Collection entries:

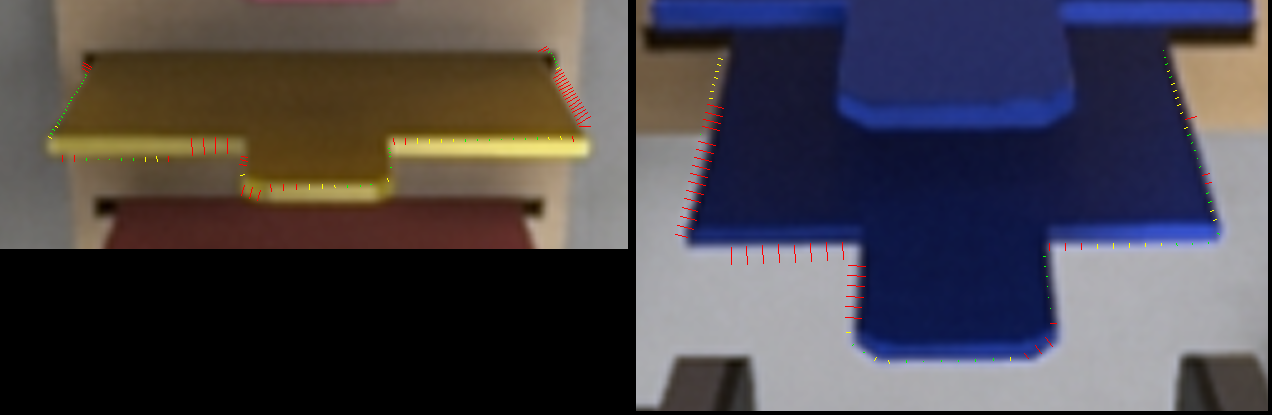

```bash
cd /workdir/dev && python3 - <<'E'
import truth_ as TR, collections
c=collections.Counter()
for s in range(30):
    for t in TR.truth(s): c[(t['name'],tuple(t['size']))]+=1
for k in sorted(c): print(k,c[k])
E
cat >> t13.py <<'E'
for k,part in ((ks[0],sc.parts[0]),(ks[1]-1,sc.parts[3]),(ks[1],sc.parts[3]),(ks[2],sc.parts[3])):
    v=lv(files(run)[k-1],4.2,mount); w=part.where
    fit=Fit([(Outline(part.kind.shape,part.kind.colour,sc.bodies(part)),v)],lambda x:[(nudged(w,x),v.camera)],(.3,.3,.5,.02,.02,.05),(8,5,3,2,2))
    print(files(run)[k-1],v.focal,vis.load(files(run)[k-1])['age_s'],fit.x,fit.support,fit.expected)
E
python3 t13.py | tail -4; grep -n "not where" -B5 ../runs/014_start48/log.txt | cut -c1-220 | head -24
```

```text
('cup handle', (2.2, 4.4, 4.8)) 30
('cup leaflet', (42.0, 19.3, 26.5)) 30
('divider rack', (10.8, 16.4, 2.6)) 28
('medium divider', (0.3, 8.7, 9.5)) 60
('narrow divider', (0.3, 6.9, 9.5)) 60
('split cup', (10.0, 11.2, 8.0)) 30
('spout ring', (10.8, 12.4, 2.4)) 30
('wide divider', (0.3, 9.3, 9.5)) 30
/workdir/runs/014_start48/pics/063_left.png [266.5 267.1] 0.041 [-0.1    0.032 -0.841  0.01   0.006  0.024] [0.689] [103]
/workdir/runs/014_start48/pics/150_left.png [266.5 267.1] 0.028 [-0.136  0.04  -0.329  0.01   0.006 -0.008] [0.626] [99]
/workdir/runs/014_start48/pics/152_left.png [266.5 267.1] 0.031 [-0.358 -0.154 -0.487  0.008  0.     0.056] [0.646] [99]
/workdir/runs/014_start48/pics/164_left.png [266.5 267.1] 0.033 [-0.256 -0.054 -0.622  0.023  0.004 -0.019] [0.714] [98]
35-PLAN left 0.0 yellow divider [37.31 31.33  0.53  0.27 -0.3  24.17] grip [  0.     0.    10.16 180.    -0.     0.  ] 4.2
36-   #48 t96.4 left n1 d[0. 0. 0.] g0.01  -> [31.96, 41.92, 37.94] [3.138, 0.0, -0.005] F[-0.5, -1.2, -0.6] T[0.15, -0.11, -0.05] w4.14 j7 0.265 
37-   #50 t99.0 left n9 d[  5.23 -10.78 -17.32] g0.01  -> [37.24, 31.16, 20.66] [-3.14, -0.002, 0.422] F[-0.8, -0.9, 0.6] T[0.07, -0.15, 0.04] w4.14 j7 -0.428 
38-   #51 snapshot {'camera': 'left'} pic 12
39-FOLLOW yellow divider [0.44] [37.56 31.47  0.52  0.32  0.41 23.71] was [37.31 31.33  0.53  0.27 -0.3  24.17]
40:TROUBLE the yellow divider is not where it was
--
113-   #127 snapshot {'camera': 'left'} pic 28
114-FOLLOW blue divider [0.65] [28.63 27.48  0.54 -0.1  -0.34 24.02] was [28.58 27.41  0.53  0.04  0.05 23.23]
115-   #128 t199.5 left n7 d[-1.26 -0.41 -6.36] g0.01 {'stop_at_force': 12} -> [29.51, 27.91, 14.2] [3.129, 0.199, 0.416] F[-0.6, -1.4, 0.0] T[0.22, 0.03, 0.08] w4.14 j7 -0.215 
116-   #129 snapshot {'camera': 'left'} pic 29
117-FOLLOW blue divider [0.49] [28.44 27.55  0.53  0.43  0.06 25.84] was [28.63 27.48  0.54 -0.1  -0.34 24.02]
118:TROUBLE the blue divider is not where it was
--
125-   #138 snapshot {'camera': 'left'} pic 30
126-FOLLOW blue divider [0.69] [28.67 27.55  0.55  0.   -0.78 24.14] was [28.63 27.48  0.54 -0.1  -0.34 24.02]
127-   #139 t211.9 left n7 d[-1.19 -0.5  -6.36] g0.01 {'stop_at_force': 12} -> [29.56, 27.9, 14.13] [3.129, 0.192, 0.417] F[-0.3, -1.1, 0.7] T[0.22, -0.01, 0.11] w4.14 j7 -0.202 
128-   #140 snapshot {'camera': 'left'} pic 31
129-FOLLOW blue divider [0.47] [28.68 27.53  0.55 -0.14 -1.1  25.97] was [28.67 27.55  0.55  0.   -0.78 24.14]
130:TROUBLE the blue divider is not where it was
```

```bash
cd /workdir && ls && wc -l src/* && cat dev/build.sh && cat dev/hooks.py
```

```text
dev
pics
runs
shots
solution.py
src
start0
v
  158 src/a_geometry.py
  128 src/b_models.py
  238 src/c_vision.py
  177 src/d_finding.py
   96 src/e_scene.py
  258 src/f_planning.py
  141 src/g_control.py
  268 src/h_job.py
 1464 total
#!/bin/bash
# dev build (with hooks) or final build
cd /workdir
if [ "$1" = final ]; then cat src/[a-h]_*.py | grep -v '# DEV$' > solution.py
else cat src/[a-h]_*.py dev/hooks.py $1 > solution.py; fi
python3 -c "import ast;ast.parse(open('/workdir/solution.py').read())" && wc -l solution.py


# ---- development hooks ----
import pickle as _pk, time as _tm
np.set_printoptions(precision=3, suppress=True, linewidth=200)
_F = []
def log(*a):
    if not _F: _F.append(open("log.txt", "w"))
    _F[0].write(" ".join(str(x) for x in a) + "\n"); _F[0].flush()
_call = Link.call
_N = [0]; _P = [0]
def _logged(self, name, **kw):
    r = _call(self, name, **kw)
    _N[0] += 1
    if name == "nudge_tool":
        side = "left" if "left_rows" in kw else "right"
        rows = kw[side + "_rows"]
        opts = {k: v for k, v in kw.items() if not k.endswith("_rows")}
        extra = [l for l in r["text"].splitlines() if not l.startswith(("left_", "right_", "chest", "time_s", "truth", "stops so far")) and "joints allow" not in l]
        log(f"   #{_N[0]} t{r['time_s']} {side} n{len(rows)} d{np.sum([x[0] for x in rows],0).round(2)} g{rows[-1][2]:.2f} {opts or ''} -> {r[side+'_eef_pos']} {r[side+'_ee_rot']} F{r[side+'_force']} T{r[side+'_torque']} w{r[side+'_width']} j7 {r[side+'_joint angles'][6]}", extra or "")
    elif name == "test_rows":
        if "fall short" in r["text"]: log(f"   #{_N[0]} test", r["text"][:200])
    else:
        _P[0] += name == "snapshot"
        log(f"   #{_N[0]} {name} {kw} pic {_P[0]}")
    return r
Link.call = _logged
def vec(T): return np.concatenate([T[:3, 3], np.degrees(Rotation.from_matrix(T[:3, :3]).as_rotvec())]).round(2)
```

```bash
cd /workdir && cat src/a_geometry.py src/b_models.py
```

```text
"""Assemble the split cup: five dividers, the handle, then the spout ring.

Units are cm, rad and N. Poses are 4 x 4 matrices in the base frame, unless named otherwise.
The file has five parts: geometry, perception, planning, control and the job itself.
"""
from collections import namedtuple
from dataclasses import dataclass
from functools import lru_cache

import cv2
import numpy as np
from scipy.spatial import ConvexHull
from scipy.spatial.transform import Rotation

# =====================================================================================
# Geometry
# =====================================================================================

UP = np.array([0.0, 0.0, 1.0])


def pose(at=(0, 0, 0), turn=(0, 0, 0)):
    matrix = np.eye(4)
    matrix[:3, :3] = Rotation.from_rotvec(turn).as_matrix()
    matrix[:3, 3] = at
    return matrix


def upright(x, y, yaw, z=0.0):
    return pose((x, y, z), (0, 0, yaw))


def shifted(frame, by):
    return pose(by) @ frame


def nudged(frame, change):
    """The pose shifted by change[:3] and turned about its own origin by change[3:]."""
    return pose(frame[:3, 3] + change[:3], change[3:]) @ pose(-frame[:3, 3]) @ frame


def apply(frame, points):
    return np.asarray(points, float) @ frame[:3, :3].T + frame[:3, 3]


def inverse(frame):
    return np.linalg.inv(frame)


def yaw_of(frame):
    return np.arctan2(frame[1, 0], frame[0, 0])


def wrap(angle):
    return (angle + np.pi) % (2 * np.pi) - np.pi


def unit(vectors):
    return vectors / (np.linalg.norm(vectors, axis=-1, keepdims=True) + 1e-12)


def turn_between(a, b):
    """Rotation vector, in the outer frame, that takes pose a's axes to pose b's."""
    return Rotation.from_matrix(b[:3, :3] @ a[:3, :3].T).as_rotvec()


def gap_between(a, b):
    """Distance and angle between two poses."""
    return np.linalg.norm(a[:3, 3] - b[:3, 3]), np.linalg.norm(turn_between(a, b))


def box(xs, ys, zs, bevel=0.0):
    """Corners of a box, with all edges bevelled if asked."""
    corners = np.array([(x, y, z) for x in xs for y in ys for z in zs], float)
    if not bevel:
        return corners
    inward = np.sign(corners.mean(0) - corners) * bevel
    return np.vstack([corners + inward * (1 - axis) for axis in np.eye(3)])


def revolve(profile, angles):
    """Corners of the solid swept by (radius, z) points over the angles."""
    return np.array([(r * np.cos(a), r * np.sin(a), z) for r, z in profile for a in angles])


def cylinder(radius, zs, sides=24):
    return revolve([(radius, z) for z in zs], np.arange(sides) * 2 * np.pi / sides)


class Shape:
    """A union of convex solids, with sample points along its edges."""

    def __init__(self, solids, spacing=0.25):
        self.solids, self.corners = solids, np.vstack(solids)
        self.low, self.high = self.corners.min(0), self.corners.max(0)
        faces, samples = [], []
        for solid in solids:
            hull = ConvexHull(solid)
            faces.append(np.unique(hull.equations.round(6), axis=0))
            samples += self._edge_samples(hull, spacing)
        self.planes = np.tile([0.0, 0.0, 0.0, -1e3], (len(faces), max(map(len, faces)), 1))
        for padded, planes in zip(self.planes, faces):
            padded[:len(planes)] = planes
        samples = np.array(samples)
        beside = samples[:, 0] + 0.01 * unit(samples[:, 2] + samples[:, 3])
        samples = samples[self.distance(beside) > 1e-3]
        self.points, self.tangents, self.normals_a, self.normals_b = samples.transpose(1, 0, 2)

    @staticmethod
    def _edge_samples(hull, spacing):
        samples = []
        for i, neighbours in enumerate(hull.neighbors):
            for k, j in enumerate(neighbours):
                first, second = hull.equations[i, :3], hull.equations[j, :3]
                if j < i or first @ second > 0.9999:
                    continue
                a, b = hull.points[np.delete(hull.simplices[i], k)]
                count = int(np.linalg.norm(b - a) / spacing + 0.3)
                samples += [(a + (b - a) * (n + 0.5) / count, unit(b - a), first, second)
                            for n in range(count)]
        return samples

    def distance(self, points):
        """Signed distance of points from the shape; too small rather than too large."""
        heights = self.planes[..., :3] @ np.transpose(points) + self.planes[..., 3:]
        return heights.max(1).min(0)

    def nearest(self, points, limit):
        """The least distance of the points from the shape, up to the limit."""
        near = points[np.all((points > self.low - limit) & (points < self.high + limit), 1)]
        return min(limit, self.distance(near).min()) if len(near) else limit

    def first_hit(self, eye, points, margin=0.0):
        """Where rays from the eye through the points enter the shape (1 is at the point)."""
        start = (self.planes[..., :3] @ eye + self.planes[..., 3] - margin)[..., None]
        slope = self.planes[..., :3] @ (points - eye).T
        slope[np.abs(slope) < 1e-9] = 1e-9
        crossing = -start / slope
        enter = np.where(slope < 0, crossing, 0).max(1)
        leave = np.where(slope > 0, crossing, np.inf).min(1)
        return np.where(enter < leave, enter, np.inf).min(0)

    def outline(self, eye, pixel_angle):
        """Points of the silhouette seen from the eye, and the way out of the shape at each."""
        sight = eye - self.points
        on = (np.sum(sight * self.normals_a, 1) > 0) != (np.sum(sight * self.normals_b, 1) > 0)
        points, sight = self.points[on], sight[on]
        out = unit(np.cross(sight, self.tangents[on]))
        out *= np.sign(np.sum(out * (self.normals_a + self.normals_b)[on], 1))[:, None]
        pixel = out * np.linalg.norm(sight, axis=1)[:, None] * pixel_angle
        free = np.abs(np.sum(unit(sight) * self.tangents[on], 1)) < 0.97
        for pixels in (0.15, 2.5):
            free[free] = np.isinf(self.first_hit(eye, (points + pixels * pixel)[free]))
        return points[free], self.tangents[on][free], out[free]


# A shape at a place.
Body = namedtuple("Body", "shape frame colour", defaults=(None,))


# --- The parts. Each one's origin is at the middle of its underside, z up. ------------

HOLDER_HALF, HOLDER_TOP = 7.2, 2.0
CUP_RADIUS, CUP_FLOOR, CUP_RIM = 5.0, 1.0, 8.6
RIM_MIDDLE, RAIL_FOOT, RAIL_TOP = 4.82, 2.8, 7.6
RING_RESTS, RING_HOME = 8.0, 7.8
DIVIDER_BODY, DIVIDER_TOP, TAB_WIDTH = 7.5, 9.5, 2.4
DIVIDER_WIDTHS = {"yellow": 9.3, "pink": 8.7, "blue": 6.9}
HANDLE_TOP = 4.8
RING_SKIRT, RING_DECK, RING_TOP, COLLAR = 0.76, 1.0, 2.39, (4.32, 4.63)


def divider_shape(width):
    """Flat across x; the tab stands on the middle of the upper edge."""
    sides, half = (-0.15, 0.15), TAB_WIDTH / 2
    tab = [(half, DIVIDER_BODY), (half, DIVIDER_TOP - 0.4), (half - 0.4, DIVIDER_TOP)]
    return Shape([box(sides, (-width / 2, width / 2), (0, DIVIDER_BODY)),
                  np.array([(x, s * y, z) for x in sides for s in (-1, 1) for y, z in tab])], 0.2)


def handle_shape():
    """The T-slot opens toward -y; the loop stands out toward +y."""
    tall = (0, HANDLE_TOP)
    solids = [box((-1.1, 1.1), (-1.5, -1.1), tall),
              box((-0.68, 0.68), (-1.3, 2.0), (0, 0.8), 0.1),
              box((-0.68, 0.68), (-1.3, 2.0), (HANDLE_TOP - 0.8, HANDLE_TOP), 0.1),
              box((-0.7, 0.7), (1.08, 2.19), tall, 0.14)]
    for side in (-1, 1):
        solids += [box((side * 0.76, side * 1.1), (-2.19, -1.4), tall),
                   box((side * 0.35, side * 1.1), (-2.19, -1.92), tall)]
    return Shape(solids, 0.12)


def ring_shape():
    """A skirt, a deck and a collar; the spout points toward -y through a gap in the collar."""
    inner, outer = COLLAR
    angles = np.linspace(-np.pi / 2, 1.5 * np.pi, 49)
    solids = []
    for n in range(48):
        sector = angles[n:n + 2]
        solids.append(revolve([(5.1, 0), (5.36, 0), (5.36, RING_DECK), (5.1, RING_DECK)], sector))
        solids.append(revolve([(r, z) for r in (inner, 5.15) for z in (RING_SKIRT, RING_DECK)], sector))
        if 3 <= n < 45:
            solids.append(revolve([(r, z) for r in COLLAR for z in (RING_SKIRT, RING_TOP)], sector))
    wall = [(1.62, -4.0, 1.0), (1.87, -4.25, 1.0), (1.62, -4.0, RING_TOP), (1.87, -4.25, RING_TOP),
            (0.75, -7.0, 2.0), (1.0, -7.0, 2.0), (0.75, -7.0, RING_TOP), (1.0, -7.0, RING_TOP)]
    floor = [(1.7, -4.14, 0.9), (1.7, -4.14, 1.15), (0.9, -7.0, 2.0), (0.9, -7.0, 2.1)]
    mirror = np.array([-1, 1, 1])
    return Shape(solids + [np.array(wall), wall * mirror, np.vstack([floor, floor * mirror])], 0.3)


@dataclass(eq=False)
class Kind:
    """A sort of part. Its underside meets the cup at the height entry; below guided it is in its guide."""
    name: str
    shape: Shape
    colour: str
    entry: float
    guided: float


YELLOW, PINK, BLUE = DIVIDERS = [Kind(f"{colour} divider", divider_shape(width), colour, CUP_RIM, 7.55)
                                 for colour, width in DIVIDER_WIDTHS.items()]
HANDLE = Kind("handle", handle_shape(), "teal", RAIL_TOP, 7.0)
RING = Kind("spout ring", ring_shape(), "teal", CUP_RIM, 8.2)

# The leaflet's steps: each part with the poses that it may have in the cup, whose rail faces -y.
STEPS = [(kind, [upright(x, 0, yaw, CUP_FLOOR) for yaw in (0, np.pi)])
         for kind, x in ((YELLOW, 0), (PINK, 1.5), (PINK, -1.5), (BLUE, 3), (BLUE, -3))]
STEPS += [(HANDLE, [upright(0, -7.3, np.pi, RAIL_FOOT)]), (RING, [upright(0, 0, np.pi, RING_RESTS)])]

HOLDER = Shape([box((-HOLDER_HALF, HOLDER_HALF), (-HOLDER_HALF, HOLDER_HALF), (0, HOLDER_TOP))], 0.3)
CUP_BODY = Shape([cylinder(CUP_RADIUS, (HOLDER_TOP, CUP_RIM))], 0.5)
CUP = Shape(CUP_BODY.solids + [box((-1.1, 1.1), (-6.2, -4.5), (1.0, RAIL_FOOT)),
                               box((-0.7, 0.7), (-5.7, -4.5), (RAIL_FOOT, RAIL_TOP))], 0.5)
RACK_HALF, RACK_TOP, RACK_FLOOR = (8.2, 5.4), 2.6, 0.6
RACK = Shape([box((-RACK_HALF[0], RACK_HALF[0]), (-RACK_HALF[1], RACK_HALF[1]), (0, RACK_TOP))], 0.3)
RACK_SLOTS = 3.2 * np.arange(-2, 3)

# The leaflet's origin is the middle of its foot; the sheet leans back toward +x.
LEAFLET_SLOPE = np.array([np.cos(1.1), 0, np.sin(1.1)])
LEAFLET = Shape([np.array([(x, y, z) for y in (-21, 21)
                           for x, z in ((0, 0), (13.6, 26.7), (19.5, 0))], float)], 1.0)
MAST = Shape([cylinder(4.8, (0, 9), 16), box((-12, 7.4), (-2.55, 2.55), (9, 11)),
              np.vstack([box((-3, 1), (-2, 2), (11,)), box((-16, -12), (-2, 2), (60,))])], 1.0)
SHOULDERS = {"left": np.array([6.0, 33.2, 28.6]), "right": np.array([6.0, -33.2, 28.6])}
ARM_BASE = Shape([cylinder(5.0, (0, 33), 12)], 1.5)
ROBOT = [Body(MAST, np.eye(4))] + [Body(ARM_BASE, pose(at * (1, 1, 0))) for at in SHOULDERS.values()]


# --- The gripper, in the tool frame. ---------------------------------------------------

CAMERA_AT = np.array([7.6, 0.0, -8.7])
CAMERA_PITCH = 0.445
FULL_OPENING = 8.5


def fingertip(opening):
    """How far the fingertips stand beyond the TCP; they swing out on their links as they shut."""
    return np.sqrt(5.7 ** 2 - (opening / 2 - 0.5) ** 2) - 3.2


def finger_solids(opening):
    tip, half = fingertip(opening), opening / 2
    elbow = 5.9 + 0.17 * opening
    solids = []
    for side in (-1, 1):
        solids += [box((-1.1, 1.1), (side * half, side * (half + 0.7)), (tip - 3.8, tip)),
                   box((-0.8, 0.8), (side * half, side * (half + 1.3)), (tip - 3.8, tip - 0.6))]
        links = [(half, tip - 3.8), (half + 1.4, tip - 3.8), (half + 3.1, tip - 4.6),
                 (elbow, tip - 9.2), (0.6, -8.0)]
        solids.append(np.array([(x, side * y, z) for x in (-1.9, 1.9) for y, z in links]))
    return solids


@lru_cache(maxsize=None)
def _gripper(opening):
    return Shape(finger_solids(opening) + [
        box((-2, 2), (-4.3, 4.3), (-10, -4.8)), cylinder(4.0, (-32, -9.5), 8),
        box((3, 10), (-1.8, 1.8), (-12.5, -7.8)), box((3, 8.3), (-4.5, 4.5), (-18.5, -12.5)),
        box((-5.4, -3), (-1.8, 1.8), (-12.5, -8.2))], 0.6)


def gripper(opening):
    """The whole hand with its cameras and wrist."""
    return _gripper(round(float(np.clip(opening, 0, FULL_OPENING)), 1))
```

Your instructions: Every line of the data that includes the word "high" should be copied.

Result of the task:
        self.low, self.high = self.corners.min(0), self.corners.max(0)
        near = points[np.all((points > self.low - limit) & (points < self.high + limit), 1)]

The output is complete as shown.